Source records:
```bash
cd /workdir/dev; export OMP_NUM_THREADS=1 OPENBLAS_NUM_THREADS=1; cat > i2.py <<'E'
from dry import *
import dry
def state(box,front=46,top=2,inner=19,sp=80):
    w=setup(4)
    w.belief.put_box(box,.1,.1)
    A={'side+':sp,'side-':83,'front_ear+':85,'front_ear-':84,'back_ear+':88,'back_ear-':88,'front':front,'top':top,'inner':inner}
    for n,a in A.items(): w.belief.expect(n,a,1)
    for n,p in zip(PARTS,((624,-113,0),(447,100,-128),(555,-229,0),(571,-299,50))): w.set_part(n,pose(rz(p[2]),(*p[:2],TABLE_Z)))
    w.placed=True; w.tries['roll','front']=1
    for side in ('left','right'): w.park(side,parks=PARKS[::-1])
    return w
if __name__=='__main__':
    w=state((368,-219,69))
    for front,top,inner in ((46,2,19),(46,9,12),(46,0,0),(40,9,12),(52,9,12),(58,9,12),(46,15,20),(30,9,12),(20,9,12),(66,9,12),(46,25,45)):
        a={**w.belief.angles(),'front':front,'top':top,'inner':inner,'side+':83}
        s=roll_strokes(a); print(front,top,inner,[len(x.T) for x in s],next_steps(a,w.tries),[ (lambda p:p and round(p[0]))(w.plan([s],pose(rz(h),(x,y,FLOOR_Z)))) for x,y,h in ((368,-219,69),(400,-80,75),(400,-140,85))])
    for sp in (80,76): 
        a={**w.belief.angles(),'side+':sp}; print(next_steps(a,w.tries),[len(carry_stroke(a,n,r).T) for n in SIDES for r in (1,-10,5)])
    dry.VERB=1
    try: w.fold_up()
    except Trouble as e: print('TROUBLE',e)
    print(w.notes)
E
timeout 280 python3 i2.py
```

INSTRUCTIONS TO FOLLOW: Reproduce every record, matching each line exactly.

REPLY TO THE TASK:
```bash
cd /workdir/dev; export OMP_NUM_THREADS=1 OPENBLAS_NUM_THREADS=1; cat > i2.py <<'E'
from dry import *
import dry
def state(box,front=46,top=2,inner=19,sp=80):
    w=setup(4)
    w.belief.put_box(box,.1,.1)
    A={'side+':sp,'side-':83,'front_ear+':85,'front_ear-':84,'back_ear+':88,'back_ear-':88,'front':front,'top':top,'inner':inner}
    for n,a in A.items(): w.belief.expect(n,a,1)
    for n,p in zip(PARTS,((624,-113,0),(447,100,-128),(555,-229,0),(571,-299,50))): w.set_part(n,pose(rz(p[2]),(*p[:2],TABLE_Z)))
    w.placed=True; w.tries['roll','front']=1
    for side in ('left','right'): w.park(side,parks=PARKS[::-1])
    return w
if __name__=='__main__':
    w=state((368,-219,69))
    for front,top,inner in ((46,2,19),(46,9,12),(46,0,0),(40,9,12),(52,9,12),(58,9,12),(46,15,20),(30,9,12),(20,9,12),(66,9,12),(46,25,45)):
        a={**w.belief.angles(),'front':front,'top':top,'inner':inner,'side+':83}
        s=roll_strokes(a); print(front,top,inner,[len(x.T) for x in s],next_steps(a,w.tries),[ (lambda p:p and round(p[0]))(w.plan([s],pose(rz(h),(x,y,FLOOR_Z)))) for x,y,h in ((368,-219,69),(400,-80,75),(400,-140,85))])
    for sp in (80,76): 
        a={**w.belief.angles(),'side+':sp}; print(next_steps(a,w.tries),[len(carry_stroke(a,n,r).T) for n in SIDES for r in (1,-10,5)])
    dry.VERB=1
    try: w.fold_up()
    except Trouble as e: print('TROUBLE',e)
    print(w.notes)
E
timeout 280 python3 i2.py
```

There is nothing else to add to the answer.